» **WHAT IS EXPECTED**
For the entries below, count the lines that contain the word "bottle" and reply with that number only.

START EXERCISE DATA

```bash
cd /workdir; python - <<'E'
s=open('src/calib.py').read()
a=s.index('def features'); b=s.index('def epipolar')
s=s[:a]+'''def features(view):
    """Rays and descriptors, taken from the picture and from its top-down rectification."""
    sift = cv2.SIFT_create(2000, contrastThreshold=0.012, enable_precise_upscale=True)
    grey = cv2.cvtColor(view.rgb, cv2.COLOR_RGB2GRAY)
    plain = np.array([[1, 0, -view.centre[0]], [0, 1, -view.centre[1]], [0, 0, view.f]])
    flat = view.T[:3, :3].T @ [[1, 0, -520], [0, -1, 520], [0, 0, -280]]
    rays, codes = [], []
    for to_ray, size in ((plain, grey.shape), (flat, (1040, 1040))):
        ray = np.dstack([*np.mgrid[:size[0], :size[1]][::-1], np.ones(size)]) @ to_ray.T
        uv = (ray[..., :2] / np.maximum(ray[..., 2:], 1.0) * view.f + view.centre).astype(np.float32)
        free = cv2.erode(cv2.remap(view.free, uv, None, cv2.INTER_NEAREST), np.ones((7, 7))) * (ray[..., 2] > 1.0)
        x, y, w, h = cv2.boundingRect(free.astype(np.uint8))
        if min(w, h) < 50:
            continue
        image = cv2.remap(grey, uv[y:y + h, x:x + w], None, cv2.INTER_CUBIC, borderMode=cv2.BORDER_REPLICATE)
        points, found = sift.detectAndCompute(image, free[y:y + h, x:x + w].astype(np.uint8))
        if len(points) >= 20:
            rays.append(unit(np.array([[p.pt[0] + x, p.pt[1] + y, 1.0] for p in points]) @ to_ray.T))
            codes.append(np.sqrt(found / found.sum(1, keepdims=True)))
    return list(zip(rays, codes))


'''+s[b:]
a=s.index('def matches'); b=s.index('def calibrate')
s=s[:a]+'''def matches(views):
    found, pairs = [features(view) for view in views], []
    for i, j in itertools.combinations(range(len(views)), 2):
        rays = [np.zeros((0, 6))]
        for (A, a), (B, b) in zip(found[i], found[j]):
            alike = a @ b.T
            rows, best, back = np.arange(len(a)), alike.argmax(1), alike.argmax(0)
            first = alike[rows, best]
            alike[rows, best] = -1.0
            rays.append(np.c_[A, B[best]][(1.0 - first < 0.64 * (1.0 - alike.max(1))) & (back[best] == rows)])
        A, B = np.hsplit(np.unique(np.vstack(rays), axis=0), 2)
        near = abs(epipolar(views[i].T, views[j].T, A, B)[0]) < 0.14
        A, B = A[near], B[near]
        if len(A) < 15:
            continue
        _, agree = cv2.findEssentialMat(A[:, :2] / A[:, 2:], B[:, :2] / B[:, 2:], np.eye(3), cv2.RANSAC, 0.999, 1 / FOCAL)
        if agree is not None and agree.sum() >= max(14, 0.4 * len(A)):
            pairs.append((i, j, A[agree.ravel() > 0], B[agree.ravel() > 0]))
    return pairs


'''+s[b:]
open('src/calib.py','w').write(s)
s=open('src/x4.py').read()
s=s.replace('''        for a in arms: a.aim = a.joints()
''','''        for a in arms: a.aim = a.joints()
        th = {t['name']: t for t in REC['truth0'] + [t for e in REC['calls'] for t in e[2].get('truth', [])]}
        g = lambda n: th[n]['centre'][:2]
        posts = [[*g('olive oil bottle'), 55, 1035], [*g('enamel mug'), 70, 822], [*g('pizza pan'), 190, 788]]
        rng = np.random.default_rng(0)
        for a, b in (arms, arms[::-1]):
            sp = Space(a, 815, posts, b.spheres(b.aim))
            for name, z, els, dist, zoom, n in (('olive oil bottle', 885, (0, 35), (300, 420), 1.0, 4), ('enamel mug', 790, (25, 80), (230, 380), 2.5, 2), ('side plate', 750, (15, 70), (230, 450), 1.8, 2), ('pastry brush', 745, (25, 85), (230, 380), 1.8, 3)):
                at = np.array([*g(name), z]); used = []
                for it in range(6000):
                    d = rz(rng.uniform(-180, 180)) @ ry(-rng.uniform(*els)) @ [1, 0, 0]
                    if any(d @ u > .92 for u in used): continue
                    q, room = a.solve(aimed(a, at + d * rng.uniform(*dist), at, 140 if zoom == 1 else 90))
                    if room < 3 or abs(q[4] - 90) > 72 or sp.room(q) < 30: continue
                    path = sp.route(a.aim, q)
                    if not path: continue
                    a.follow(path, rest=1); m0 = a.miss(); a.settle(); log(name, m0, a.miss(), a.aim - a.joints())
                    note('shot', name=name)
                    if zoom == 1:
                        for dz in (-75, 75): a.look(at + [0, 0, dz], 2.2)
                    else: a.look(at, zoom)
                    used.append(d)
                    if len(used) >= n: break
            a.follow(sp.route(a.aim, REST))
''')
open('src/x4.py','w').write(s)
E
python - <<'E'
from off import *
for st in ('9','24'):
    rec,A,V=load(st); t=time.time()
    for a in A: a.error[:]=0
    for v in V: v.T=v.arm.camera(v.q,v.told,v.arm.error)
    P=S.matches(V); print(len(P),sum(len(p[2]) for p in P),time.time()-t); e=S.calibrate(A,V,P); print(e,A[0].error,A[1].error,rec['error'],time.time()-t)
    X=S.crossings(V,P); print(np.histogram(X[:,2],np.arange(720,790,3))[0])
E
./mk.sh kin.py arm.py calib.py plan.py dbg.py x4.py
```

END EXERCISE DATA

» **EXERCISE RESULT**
2